Pożary w Luboniu: Interwencje straży pożarnej przy Biedronce i w osiedlowej kuchni

W niedzielny wieczór służby ratunkowe miały pełne ręce roboty. Najpierw, zaraz po godzinie 22:00, straż pożarna została wezwana do Łęczycy, gdzie na ulicy Poznańskiej wybuchł pożar w wiacie na śmieci. Po dotarciu na miejsce, strażacy zastali płonące kontenery, a ogień zdążył już częściowo uszkodzić elewację pobliskiego sklepu Biedronka.
Pierwsza akcja gaśnicza
Działania ratownicze w Łęczycy przy ulicy Poznańskiej trwały ponad godzinę. W akcji uczestniczyło pięć zastępów straży pożarnej, które wspólnie z policją starały się jak najszybciej opanować sytuację. Pożar w wiacie śmietnikowej był intensywny, a jego skutki mogły być znacznie poważniejsze, gdyby nie szybka reakcja służb ratunkowych.
Powrót do bazy i nowe wyzwanie
Po zakończeniu działań w Łęczycy, strażacy wrócili do bazy. Tam rozpoczęli proces przywracania gotowości bojowej, co wiązało się ze sprzątaniem sprzętu i uzupełnianiem zapasów. Jednak ich spokój nie trwał długo, ponieważ wkrótce otrzymali kolejne wezwanie.
Interwencja na osiedlu Lubonianka
Następna akcja miała miejsce na osiedlu Lubonianka, gdzie doszło do pożaru w jednym z mieszkań. Źródłem zagrożenia był czajnik w kuchni, który zajął się ogniem.

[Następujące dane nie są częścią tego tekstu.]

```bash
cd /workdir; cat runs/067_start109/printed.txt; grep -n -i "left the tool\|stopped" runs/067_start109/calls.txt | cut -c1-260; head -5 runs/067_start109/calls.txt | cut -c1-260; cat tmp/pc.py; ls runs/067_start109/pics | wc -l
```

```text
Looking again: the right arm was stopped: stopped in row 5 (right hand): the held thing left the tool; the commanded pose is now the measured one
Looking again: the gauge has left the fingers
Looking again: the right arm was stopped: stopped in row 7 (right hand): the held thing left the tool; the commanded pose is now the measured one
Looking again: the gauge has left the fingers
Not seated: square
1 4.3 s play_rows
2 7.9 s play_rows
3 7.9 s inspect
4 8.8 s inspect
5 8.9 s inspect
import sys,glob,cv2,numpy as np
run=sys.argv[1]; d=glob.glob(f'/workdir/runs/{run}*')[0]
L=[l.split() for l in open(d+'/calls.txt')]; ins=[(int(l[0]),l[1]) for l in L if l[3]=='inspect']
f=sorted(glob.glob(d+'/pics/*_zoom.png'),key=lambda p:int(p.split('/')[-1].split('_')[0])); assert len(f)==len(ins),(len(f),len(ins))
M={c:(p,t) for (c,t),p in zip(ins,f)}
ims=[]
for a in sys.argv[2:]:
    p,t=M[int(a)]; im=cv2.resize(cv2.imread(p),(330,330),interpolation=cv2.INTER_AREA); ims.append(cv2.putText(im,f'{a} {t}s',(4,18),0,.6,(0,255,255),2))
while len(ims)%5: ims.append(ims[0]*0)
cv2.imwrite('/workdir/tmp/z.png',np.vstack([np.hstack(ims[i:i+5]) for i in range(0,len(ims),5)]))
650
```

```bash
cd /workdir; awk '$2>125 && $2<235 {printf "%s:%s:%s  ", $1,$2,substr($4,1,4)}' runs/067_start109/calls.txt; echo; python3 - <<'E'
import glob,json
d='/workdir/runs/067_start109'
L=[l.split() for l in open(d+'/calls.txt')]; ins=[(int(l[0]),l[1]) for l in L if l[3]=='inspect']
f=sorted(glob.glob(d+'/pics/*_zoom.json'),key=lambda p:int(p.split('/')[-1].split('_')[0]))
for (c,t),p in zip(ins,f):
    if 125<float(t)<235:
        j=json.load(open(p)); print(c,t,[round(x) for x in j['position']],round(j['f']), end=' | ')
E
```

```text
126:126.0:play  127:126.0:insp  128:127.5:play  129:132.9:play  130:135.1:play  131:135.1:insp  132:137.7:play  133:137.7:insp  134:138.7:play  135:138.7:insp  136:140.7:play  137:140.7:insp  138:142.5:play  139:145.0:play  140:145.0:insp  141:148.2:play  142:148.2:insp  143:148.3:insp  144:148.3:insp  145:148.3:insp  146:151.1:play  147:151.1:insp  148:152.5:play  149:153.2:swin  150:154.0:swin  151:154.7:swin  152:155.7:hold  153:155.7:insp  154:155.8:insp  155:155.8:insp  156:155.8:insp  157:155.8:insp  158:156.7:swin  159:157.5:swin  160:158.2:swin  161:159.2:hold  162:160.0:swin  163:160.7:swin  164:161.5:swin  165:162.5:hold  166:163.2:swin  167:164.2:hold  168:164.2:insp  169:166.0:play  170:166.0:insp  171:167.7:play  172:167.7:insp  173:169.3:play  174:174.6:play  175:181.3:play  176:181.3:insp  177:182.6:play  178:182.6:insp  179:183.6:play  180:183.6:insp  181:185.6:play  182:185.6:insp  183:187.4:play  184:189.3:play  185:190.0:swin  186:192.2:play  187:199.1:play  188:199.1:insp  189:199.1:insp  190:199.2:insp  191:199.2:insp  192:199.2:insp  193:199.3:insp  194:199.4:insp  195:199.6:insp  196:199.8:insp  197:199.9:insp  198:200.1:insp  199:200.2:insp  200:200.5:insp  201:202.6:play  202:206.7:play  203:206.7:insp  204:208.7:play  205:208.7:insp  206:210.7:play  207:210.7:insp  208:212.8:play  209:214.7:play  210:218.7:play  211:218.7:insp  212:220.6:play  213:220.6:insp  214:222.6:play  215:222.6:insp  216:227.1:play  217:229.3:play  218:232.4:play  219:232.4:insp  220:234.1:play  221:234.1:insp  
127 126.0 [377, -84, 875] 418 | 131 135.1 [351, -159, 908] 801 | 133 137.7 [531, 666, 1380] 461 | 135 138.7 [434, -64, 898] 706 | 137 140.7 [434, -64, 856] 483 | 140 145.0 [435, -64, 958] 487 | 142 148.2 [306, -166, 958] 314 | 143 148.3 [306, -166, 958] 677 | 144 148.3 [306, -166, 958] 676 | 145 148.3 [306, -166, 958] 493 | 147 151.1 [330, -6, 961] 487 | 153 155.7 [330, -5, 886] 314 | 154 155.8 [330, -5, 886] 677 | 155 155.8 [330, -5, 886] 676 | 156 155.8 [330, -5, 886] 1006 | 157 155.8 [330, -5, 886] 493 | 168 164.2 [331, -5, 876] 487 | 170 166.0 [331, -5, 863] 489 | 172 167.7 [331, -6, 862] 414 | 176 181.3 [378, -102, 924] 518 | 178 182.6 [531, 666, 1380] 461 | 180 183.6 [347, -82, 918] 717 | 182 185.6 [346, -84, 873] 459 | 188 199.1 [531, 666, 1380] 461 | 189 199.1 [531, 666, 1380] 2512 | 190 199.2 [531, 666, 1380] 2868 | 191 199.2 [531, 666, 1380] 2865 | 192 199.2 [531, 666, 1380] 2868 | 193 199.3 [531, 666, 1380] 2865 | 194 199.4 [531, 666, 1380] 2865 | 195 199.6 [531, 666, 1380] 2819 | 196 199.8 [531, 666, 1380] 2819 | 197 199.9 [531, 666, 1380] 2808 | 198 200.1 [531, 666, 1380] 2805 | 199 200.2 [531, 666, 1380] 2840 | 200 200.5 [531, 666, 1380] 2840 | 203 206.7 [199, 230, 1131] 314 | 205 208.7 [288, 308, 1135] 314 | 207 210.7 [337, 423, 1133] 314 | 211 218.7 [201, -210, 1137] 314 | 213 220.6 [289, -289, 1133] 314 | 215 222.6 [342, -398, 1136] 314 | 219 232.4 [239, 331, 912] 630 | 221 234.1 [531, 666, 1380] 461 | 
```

Na szczęście mieszkańcy zdołali opanować sytuację przed przybyciem strażaków. Po przeprowadzeniu dokładnego rozpoznania, akcja została zakończona bez konieczności dalszej interwencji.
Podsumowanie wieczoru pełnego wyzwań
Niedzielny wieczór okazał się dla strażaków z Łęczycy i Lubonia czasem intensywnej pracy. Dzięki ich szybkim i skutecznym działaniom udało się uniknąć większych szkód zarówno w przypadku pożaru śmietnika, jak i incydentu w kuchni na osiedlu Lubonianka. Te wydarzenia pokazują, jak ważna jest gotowość i sprawność służb ratunkowych w sytuacjach kryzysowych.